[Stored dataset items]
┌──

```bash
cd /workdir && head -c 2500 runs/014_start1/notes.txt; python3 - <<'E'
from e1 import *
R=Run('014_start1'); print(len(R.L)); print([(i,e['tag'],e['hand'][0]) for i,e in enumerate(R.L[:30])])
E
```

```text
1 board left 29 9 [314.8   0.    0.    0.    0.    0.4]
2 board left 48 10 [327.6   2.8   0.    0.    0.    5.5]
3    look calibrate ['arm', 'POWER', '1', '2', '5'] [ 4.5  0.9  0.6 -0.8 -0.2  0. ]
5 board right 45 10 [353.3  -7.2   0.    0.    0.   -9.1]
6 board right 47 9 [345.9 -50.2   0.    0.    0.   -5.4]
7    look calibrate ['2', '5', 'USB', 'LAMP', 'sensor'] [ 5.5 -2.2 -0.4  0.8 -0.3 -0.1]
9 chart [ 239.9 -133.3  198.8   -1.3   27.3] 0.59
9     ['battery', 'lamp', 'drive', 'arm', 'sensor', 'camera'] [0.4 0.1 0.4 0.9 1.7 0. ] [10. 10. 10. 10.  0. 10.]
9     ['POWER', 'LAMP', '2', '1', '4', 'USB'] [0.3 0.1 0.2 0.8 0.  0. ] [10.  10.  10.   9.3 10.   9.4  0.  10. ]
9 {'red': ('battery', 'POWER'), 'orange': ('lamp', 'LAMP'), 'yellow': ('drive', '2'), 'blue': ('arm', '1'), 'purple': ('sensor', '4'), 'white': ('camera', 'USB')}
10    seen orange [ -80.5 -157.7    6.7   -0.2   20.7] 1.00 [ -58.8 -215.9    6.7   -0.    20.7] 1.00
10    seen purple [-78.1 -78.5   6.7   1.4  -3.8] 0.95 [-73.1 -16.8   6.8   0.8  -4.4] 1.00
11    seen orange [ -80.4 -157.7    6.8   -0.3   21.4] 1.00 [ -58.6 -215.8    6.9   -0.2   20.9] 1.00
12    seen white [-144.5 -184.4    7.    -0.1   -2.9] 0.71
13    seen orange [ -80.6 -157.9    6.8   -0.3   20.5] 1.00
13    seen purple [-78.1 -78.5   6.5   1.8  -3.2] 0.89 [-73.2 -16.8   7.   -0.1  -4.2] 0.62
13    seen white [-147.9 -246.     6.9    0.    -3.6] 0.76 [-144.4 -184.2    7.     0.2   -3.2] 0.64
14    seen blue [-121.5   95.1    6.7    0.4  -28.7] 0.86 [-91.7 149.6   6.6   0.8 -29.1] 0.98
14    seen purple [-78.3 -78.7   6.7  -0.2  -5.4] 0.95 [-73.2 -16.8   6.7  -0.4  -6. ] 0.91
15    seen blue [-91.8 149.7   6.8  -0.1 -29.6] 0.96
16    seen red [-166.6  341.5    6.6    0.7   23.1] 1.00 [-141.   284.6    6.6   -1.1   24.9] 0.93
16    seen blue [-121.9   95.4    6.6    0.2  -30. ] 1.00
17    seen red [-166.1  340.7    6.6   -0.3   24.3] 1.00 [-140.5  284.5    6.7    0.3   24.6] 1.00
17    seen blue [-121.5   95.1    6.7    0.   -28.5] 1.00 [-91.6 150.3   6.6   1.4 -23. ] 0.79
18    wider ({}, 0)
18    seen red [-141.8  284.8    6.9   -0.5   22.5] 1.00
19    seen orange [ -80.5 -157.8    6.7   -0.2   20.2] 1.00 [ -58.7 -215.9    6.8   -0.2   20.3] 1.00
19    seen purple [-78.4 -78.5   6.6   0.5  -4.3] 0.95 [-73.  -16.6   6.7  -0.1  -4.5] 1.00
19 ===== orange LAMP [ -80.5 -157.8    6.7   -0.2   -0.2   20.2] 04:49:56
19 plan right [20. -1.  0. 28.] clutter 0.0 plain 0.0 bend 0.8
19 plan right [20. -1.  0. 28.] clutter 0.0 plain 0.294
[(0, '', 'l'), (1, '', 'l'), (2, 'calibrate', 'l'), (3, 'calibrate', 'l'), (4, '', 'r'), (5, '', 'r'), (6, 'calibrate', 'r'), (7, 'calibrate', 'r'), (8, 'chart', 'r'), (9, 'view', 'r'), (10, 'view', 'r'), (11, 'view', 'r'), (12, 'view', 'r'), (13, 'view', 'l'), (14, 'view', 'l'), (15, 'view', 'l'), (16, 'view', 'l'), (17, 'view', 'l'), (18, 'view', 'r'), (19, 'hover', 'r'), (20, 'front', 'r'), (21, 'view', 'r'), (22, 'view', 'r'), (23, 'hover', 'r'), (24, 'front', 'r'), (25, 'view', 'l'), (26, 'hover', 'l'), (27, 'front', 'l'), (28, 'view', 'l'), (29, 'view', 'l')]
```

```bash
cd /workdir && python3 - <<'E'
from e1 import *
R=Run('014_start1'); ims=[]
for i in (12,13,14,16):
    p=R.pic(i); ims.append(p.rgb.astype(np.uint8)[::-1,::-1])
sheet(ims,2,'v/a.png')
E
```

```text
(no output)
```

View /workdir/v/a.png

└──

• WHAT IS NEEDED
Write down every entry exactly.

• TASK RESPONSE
```bash
cd /workdir && head -c 2500 runs/014_start1/notes.txt; python3 - <<'E'
from e1 import *
R=Run('014_start1'); print(len(R.L)); print([(i,e['tag'],e['hand'][0]) for i,e in enumerate(R.L[:30])])
E
```

```text
1 board left 29 9 [314.8   0.    0.    0.    0.    0.4]
2 board left 48 10 [327.6   2.8   0.    0.    0.    5.5]
3    look calibrate ['arm', 'POWER', '1', '2', '5'] [ 4.5  0.9  0.6 -0.8 -0.2  0. ]
5 board right 45 10 [353.3  -7.2   0.    0.    0.   -9.1]
6 board right 47 9 [345.9 -50.2   0.    0.    0.   -5.4]
7    look calibrate ['2', '5', 'USB', 'LAMP', 'sensor'] [ 5.5 -2.2 -0.4  0.8 -0.3 -0.1]
9 chart [ 239.9 -133.3  198.8   -1.3   27.3] 0.59
9     ['battery', 'lamp', 'drive', 'arm', 'sensor', 'camera'] [0.4 0.1 0.4 0.9 1.7 0. ] [10. 10. 10. 10.  0. 10.]
9     ['POWER', 'LAMP', '2', '1', '4', 'USB'] [0.3 0.1 0.2 0.8 0.  0. ] [10.  10.  10.   9.3 10.   9.4  0.  10. ]
9 {'red': ('battery', 'POWER'), 'orange': ('lamp', 'LAMP'), 'yellow': ('drive', '2'), 'blue': ('arm', '1'), 'purple': ('sensor', '4'), 'white': ('camera', 'USB')}
10    seen orange [ -80.5 -157.7    6.7   -0.2   20.7] 1.00 [ -58.8 -215.9    6.7   -0.    20.7] 1.00
10    seen purple [-78.1 -78.5   6.7   1.4  -3.8] 0.95 [-73.1 -16.8   6.8   0.8  -4.4] 1.00
11    seen orange [ -80.4 -157.7    6.8   -0.3   21.4] 1.00 [ -58.6 -215.8    6.9   -0.2   20.9] 1.00
12    seen white [-144.5 -184.4    7.    -0.1   -2.9] 0.71
13    seen orange [ -80.6 -157.9    6.8   -0.3   20.5] 1.00
13    seen purple [-78.1 -78.5   6.5   1.8  -3.2] 0.89 [-73.2 -16.8   7.   -0.1  -4.2] 0.62
13    seen white [-147.9 -246.     6.9    0.    -3.6] 0.76 [-144.4 -184.2    7.     0.2   -3.2] 0.64
14    seen blue [-121.5   95.1    6.7    0.4  -28.7] 0.86 [-91.7 149.6   6.6   0.8 -29.1] 0.98
14    seen purple [-78.3 -78.7   6.7  -0.2  -5.4] 0.95 [-73.2 -16.8   6.7  -0.4  -6. ] 0.91
15    seen blue [-91.8 149.7   6.8  -0.1 -29.6] 0.96
16    seen red [-166.6  341.5    6.6    0.7   23.1] 1.00 [-141.   284.6    6.6   -1.1   24.9] 0.93
16    seen blue [-121.9   95.4    6.6    0.2  -30. ] 1.00
17    seen red [-166.1  340.7    6.6   -0.3   24.3] 1.00 [-140.5  284.5    6.7    0.3   24.6] 1.00
17    seen blue [-121.5   95.1    6.7    0.   -28.5] 1.00 [-91.6 150.3   6.6   1.4 -23. ] 0.79
18    wider ({}, 0)
18    seen red [-141.8  284.8    6.9   -0.5   22.5] 1.00
19    seen orange [ -80.5 -157.8    6.7   -0.2   20.2] 1.00 [ -58.7 -215.9    6.8   -0.2   20.3] 1.00
19    seen purple [-78.4 -78.5   6.6   0.5  -4.3] 0.95 [-73.  -16.6   6.7  -0.1  -4.5] 1.00
19 ===== orange LAMP [ -80.5 -157.8    6.7   -0.2   -0.2   20.2] 04:49:56
19 plan right [20. -1.  0. 28.] clutter 0.0 plain 0.0 bend 0.8
19 plan right [20. -1.  0. 28.] clutter 0.0 plain 0.294
[(0, '', 'l'), (1, '', 'l'), (2, 'calibrate', 'l'), (3, 'calibrate', 'l'), (4, '', 'r'), (5, '', 'r'), (6, 'calibrate', 'r'), (7, 'calibrate', 'r'), (8, 'chart', 'r'), (9, 'view', 'r'), (10, 'view', 'r'), (11, 'view', 'r'), (12, 'view', 'r'), (13, 'view', 'l'), (14, 'view', 'l'), (15, 'view', 'l'), (16, 'view', 'l'), (17, 'view', 'l'), (18, 'view', 'r'), (19, 'hover', 'r'), (20, 'front', 'r'), (21, 'view', 'r'), (22, 'view', 'r'), (23, 'hover', 'r'), (24, 'front', 'r'), (25, 'view', 'l'), (26, 'hover', 'l'), (27, 'front', 'l'), (28, 'view', 'l'), (29, 'view', 'l')]
```

```bash
cd /workdir && python3 - <<'E'
from e1 import *
R=Run('014_start1'); ims=[]
for i in (12,13,14,16):
    p=R.pic(i); ims.append(p.rgb.astype(np.uint8)[::-1,::-1])
sheet(ims,2,'v/a.png')
E
```

```text
(no output)
```

View /workdir/v/a.png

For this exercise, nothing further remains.